SAN FRANCISCO Linda Ronstadt’s short dark hair frames the oval face that ornamented album and magazine covers throughout the 1970s and ’80s, when she was rock ’n’ roll’s most alluring female star, with albums “Heart Like a Wheel” and “Living in the U.S.A.” that helped define the polished music of her era.
In the living room, near the Yamaha baby grand, Ronstadt settled into a chair, rested her white high-top sneakers on an ottoman and discussed her new book, “Simple Dreams: A Musical Memoir.”
In recent years, Ronstadt has drawn more attention for her outspoken politics, decidedly liberal, than for her music. Full of opinions, her words pour forth in a fluent, hyper-articulate rush.
For many, she remains her generation’s premier female pop vocalist, and they wonder why she hasn’t released an album since 2006 or appeared in concert since her mariachi show in 2009. For Ronstadt, a steady presence for 40 years, silence so prolonged must have a reason. She is 67, but age hasn’t stopped contemporaries Bob Dylan, Neil Young and Emmylou Harris.
“I can’t do it because of my health,” Ronstadt said. “I have Parkinson’s.” (The news was reported in the AARP Magazine online Aug. 23.) She held out a slightly trembling hand. Her vocal cords are affected. “I can’t sing at all,” she said matter-of-factly. “I’m truly not able. I can’t sing ‘Happy Birthday,’ really.”
She had been aware for more than a decade that something was wrong. She got the news in June. She had put off going to a neurologist until a guitarist friend, observing the unsteady hands, said she had to go. “Now I don’t know what to do,” she said. “I have to find a support group.”
“I never wanted to write a book,” she said. “I never wanted anyone else to write a book. I thought, ‘Let it end when it ends.’” She also wasn’t sure she was up to the task, despite being a voracious reader who can quote Henry James. But at dinner one night, Michael Pollan, the journalist and author, urged her to reconsider.
She told him: “I don’t have any craft. I don’t have any skill. And he said everybody has at least one good story in them that they can pull out.”
There was another fact to weigh – her dwindling savings. Ronstadt released many albums but wrote very few songs, so her royalty checks are small.
“Writers make all the money,” she said. Her most memorable hits – “You’re No Good,” “Heart Like a Wheel,” “Blue Bayou” - were written by others. “I was making good money when I was touring,” she said. Now “I just can’t do it.”
“I can’t make one note,” she said. “I have a hard time calling the cab at night.”

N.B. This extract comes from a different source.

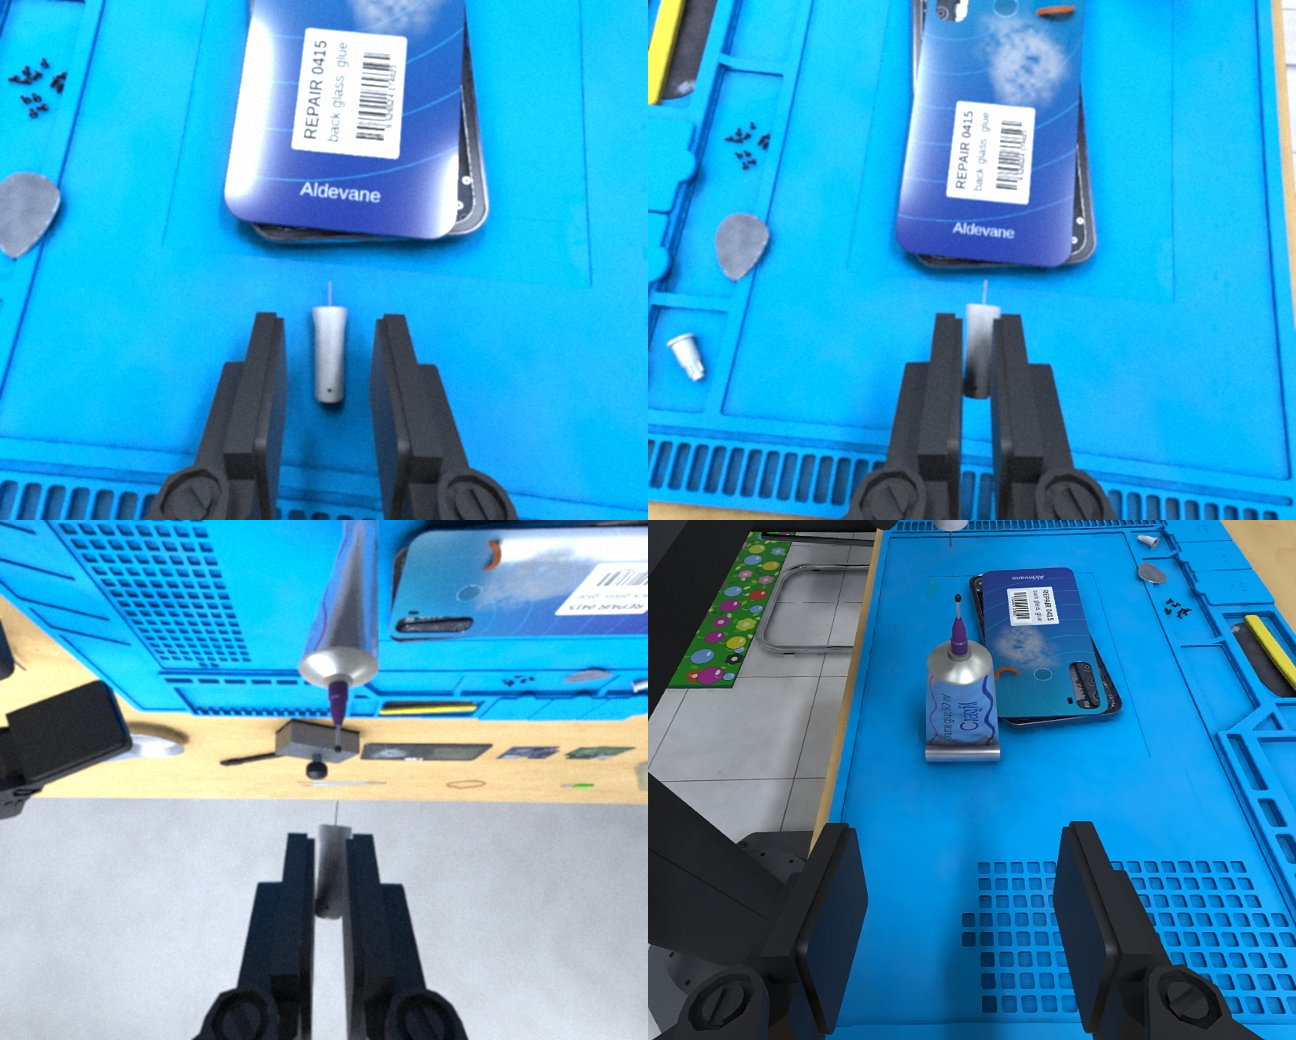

And so a book, and the advance it would bring, began to make sense.
In “Simple Dreams” she recalls her musical journey phase by phase, beginning with her childhood in the Sonora desert. She grew up with three siblings on a ranch outside Tucson, Ariz., where her father owned a hardware store and the Ronstadts, a musical family of mixed Anglo-Mexican heritage, were socially prominent. Ronstadt was a debutante, a “junior patroness” of the Tucson symphony.
But the desert air was saturated with other sounds pouring out of the radio and coffeehouse microphones. At 18, with $30 from her father, she went to Los Angeles and two years later recorded her first hit, the anti-torch song “Different Drum,” with its teasing harpsichord and undertow of “longing and yearning,” in Ronstadt’s description, in conversation, of the theme that would inform so much of her work in the decades to come.
“I’m not ready for any person, place or thing / to try and pull the reins in on me,” Ronstadt admonishes the besotted “boy who wants to love only me.”
Her memoir is a reminder of how close to the epicenter she once had been. She opened for the Doors (and was unimpressed with Jim Morrison) and toured with Young, whom she reveres. A highlight is her account of an all-night jam with Gram Parsons and Richards, Parsons disappearing at intervals to ingest drugs. At one point, Richards played “Wild Horses,” a new song he had written with Mick Jagger for the next Stones album. Parsons begged to record it ahead of them. To her astonishment, Richards complied.
The subtitle “Musical Memoir” signals what Ronstadt’s book is about, but also what it’s not about – the hedonistic excesses of the pop star’s life. She sidesteps the rampant drug use, although in conversation she acknowledged, “I tried everything,” including cocaine, which she did to such excess that she needed to have her nose cauterized twice.
For Ronstadt, who was often the only woman on the bus and in the hotel, those were not always happy times. “All the men chased girls,” she said. “They were good guys,” she said. “Well, no, they weren’t. They were cowboys. They were gunslingers.”
But many remain good friends, as do most of the celebrated boyfriends, such as Gov. Jerry Brown. And yet, keeping the vow of “I Never Will Marry”, Ronstadt is single. She has two children, ages 22 and 19, who share her three-story home.
“They can’t believe I had a life before them,” Ronstadt said, almost shrieking with laughter. “I live a very quiet life here, nothing like I did.”